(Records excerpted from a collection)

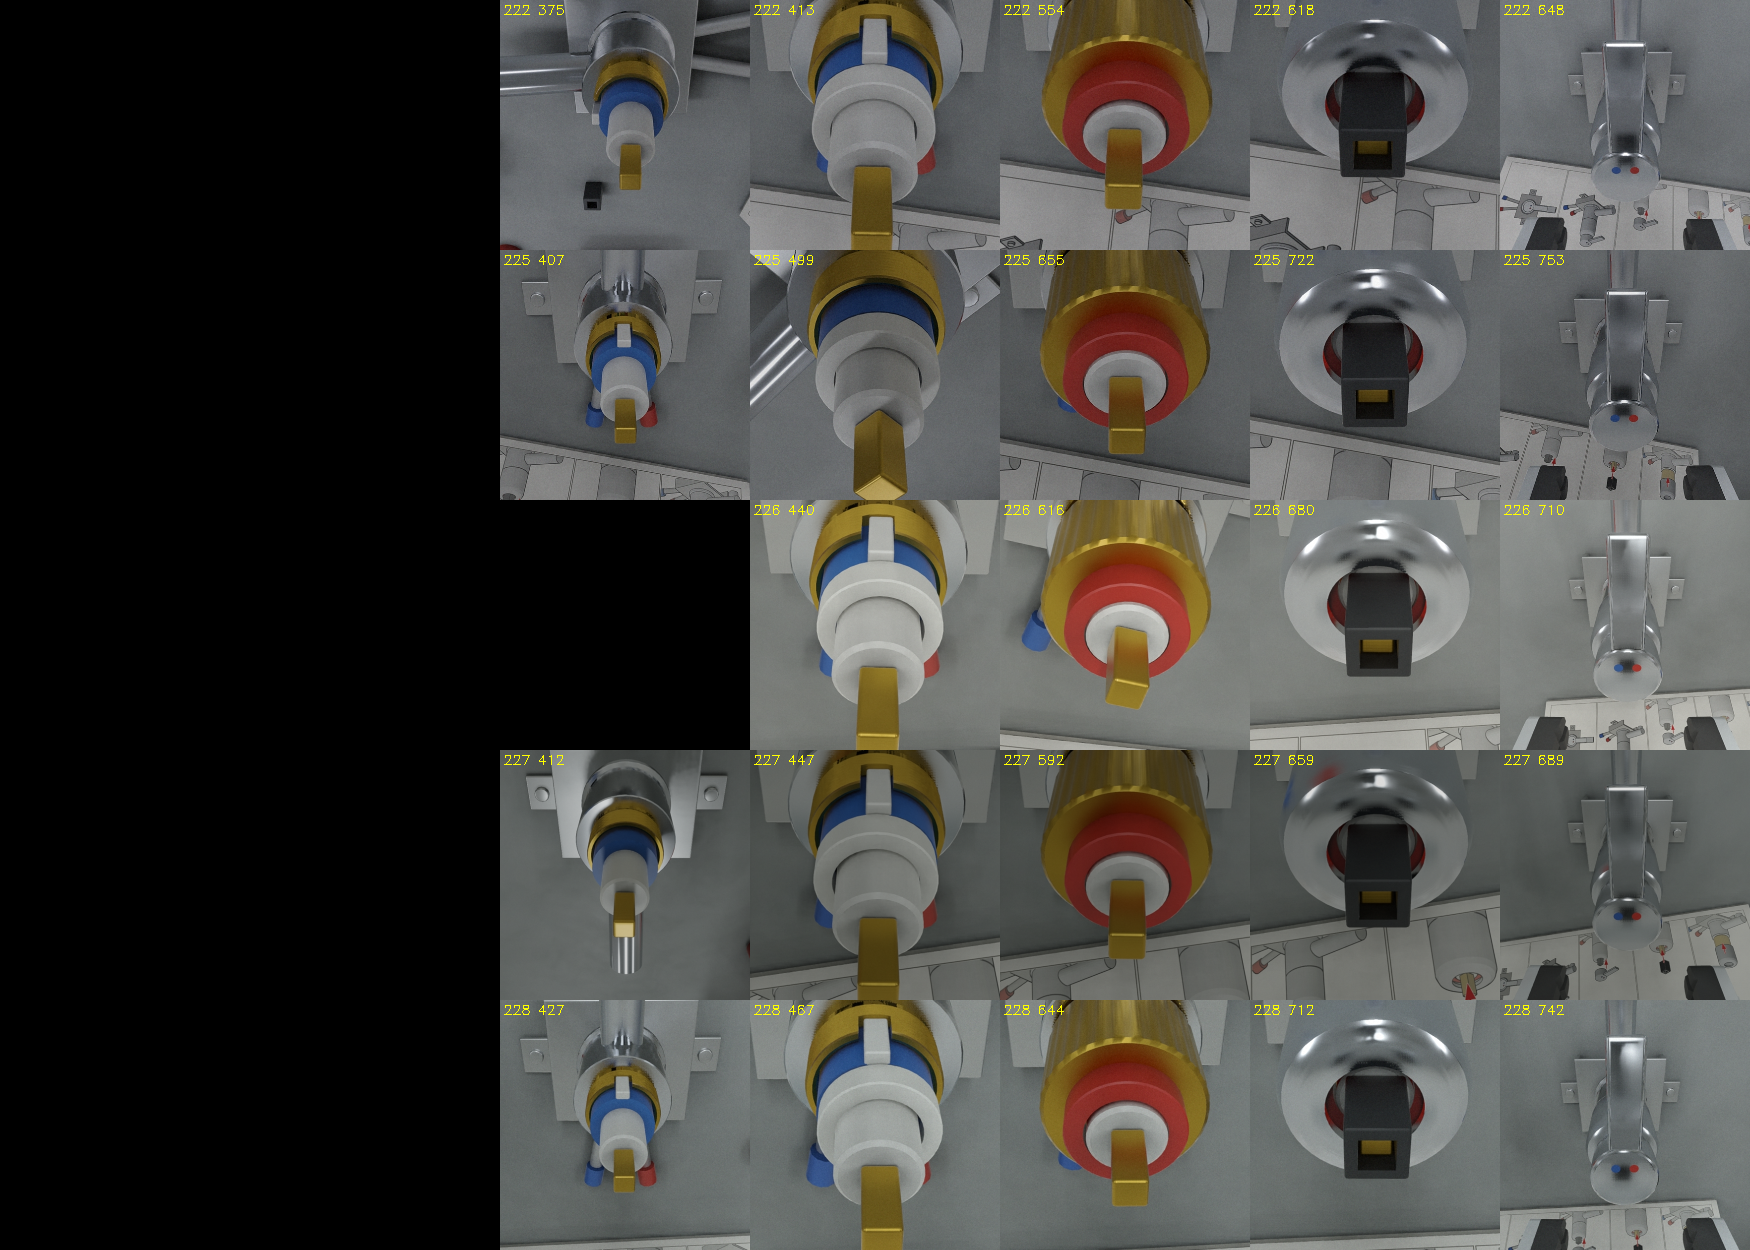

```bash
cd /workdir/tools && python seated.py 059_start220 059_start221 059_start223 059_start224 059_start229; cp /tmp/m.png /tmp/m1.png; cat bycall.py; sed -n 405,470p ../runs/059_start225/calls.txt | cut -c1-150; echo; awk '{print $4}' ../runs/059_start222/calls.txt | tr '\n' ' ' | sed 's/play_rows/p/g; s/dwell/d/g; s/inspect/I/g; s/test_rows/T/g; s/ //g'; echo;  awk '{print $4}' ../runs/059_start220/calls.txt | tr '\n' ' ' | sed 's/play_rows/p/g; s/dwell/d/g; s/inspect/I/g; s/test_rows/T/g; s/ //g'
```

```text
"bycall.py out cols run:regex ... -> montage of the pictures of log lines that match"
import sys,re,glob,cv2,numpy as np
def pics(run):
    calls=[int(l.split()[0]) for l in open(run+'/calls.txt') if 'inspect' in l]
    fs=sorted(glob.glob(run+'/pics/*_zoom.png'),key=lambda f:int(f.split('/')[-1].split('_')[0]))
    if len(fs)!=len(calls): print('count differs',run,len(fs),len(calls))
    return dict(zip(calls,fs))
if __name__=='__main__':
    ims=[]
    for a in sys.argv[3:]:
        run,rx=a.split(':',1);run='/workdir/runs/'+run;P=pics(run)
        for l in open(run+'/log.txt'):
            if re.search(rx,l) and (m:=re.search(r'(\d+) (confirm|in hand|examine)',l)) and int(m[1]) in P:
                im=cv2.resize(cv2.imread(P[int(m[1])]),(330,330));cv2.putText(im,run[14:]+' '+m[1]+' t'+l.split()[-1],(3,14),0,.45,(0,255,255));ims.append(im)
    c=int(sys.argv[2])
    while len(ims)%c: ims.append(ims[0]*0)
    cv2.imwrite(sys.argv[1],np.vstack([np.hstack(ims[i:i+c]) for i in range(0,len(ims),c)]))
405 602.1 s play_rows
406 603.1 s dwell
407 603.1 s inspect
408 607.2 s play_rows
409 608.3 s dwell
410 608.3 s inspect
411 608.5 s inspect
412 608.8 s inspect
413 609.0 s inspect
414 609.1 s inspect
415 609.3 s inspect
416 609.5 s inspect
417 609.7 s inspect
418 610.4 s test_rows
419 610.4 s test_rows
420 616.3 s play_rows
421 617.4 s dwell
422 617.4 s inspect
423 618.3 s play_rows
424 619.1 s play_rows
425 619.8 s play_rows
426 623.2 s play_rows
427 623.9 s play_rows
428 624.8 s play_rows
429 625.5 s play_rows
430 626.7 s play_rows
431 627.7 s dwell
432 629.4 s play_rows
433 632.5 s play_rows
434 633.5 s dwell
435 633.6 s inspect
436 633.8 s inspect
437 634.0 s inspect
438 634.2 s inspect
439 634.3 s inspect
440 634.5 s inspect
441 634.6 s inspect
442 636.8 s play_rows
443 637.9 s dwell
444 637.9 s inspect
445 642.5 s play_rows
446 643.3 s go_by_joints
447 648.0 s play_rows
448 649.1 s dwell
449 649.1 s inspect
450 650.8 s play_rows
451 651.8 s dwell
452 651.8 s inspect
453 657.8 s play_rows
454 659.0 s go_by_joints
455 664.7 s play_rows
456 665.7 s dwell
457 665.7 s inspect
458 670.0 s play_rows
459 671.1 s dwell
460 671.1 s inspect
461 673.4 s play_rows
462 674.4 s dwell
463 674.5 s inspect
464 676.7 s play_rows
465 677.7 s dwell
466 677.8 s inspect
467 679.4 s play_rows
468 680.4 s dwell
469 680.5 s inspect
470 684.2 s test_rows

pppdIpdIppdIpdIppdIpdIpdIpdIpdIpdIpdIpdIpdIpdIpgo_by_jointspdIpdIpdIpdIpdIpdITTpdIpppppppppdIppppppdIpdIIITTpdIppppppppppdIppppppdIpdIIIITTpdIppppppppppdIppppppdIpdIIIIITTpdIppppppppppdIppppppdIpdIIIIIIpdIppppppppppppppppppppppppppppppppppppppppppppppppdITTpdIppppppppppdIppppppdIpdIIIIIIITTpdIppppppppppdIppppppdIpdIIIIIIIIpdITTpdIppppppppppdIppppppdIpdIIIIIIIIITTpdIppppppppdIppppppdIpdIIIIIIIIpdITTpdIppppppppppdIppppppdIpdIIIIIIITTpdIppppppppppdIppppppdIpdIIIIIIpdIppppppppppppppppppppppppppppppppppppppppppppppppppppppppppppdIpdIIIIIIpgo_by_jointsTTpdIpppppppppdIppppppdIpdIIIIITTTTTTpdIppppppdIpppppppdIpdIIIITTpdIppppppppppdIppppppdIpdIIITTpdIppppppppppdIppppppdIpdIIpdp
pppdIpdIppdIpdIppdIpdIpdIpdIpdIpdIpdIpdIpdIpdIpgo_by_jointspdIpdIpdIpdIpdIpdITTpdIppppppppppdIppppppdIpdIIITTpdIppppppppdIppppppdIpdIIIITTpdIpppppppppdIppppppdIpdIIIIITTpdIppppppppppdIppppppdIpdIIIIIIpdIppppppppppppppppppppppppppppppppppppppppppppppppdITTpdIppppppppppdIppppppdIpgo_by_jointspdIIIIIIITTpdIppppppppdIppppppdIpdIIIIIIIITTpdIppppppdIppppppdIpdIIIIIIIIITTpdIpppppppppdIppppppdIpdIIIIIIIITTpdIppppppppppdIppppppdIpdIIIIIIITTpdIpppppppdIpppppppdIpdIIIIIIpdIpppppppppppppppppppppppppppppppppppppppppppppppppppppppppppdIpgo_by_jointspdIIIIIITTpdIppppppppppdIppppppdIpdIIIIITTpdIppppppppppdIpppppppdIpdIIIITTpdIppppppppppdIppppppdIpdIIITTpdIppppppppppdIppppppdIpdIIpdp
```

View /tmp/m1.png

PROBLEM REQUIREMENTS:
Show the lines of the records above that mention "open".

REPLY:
    calls=[int(l.split()[0]) for l in open(run+'/calls.txt') if 'inspect' in l]
        for l in open(run+'/log.txt'):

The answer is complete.